Whistler’s plea can’t be entirely dismissed. If there is a distinction to be made between artistic images of beautiful people and the beautiful people one sees on Instagram or in a fashion magazine, it must have something to do with art, with formal arrangements, design choices, underscoring and heightening of certain characteristics, blurring or erasing others.

But for the artist’s model, who was also his lover and effectively his wife, this all adds up to a suffocating and closed system. Just as her beauty makes us naturally curious about her inner life, the artist insists we erase that curiosity. She is there, compelling us to wonder about everything from the tone of her voice to the rhythm of her laughter. But he claims that the only legitimate wonder should be directed at him, at his skill and accomplishment, which was indeed formidable.

Curators and scholars are now in argument with that system. Exhibitions like this one, and the groundbreaking 2018 show “Posing Modernity: The Black Model From Manet and Matisse to Today,” aim to recapture some sense of those who were erased through the centuries by the inexorable commodification of people, usually women, in art.

It’s an important and exciting new direction in scholarship, but often very frustrating because the erasure is sometimes complete. In the case of Joanna Hiffernan, the traces that are left only make that erasure seem larger and more haunting. Look to another painter, Gustave Courbet, who also painted Hiffernan. Several versions of his portrait of her are in the National Gallery exhibition and, intentionally or accidentally, they give us one small clue utterly absent from Whistler’s images.

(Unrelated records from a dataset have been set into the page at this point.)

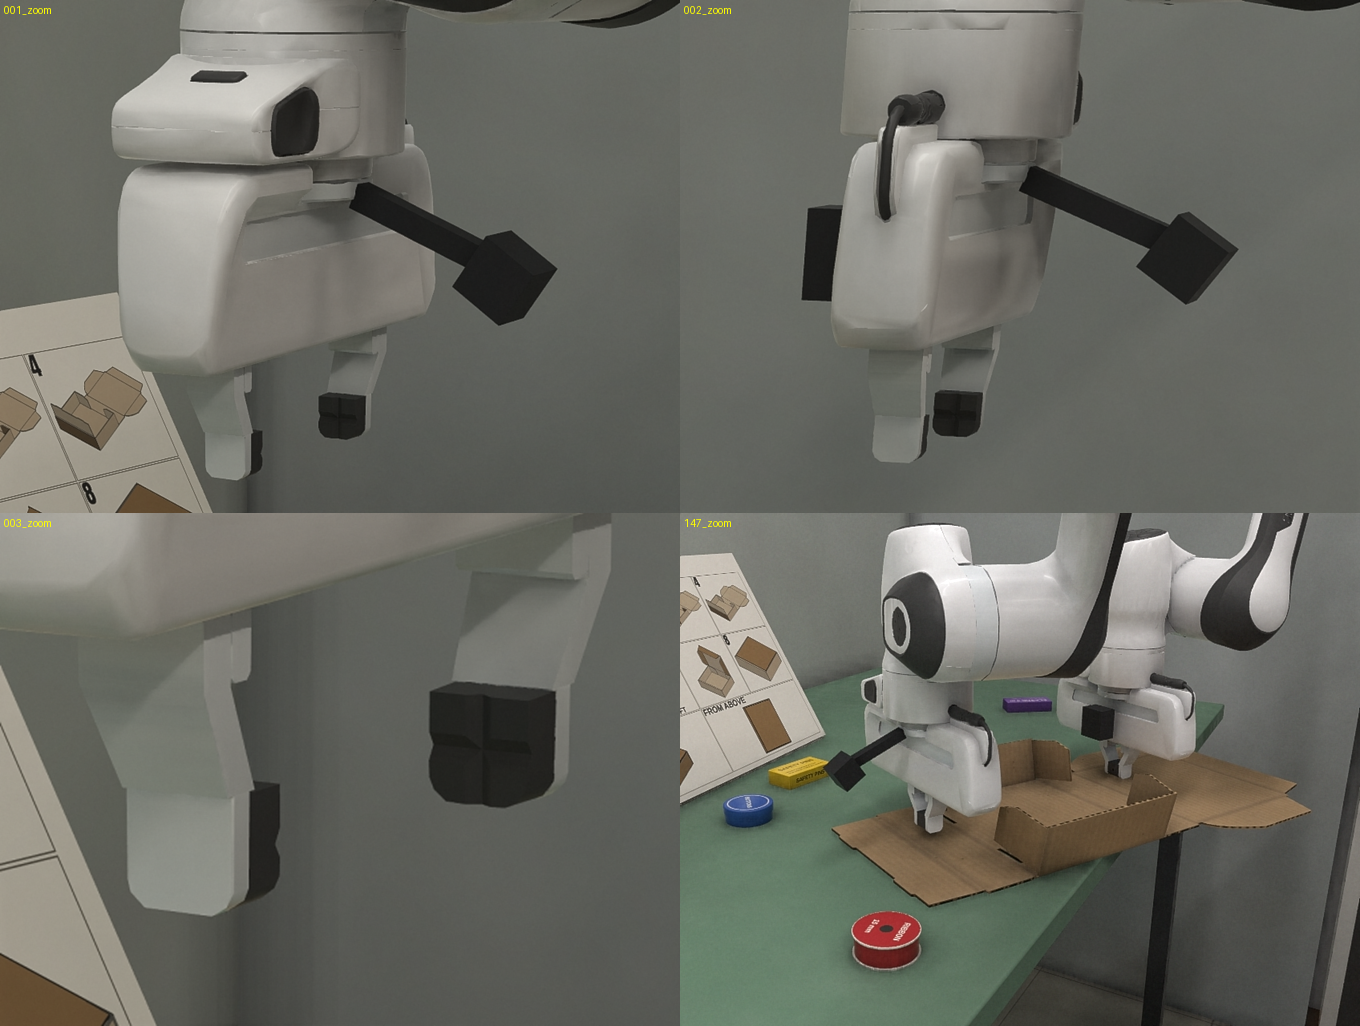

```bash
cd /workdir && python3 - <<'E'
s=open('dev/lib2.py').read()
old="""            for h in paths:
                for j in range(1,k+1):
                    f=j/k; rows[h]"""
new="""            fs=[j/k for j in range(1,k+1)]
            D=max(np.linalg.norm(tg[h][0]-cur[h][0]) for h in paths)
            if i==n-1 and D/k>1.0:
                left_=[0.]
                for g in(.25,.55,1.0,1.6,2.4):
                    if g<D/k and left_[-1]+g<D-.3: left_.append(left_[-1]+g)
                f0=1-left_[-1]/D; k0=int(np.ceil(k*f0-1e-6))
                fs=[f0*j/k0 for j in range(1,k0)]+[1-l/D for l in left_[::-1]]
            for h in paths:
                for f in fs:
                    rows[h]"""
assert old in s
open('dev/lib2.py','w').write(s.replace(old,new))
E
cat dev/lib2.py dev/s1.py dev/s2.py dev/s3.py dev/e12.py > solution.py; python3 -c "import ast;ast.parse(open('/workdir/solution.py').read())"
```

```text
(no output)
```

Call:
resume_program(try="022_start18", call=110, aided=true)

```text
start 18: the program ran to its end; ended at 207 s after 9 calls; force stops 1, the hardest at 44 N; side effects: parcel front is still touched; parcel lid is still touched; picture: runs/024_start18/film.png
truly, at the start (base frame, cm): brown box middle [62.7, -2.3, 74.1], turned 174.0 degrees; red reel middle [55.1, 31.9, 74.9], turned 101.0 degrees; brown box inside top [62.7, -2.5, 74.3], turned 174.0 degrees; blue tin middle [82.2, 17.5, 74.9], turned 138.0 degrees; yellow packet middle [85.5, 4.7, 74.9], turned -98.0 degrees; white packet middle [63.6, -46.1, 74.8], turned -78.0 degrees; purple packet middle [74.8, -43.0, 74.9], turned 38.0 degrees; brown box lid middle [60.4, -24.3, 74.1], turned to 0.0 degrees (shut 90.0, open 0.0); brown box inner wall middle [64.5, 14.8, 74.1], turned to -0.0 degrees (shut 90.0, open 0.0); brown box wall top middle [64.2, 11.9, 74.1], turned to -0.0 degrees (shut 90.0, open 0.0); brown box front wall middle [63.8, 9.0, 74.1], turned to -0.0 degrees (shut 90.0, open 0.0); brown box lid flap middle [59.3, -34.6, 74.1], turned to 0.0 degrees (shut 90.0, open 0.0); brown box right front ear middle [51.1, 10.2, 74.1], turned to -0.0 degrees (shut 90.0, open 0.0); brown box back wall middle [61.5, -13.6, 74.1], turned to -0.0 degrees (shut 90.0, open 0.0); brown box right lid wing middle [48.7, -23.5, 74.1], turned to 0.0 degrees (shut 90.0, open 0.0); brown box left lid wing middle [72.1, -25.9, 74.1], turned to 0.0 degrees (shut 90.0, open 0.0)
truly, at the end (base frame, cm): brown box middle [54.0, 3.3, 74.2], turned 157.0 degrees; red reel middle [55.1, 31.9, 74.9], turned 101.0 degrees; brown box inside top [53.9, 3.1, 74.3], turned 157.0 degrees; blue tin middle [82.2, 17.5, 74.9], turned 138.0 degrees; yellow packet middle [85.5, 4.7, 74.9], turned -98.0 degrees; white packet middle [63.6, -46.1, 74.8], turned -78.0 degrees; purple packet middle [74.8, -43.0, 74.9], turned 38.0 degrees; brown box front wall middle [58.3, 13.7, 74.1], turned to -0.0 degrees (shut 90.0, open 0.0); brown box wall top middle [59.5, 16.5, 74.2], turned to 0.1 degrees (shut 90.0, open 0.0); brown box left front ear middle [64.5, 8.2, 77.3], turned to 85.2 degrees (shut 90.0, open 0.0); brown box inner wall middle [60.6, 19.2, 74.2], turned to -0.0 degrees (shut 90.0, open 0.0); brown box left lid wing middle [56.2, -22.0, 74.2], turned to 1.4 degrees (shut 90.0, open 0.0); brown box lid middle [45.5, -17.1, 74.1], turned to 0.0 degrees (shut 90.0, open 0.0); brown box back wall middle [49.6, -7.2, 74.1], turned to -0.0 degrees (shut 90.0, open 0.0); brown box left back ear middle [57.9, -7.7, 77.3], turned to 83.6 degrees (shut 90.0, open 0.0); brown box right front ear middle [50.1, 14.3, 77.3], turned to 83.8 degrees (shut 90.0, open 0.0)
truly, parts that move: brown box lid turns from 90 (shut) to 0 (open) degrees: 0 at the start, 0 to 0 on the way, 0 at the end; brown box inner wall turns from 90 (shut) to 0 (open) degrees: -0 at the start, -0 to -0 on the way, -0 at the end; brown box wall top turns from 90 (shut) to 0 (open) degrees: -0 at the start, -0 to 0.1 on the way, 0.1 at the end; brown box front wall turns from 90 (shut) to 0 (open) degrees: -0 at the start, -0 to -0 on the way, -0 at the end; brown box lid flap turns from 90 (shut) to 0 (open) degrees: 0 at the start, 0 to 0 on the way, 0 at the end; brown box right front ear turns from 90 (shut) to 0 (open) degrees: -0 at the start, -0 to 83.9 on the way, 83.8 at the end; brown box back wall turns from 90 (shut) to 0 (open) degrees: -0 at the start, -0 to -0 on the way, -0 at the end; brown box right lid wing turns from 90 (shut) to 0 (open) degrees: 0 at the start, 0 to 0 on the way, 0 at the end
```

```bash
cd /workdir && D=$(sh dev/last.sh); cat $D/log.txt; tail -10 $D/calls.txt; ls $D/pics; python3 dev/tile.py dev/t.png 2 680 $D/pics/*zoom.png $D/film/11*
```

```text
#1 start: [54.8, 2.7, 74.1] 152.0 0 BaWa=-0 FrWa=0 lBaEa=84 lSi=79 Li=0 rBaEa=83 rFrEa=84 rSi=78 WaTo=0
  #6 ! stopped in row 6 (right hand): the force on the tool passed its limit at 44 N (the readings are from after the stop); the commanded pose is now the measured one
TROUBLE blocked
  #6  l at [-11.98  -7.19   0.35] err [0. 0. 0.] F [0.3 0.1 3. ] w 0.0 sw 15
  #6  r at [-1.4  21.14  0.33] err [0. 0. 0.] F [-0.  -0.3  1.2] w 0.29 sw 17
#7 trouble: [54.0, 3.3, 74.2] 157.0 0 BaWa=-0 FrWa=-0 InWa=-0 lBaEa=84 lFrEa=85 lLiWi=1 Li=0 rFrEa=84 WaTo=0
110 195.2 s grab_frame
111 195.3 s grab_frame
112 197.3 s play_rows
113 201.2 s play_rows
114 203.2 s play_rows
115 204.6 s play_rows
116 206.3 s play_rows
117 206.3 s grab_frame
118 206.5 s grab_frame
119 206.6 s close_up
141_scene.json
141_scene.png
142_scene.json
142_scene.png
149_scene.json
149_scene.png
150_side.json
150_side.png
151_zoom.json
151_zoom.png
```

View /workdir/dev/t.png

How did she negotiate any independence or power in what was a terribly unequal relationship? I’m just guessing, but based on Courbet’s more psychologically acute representation, she almost certainly knew how to cut Whistler down to size, trim his sails and render up to him an image of his own mean-spirited, churlish self, in all its ugliness.

The Woman in White: Joanna Hiffernan and James McNeill Whistler Through Oct. 10 at the National Gallery of Art. nga.gov.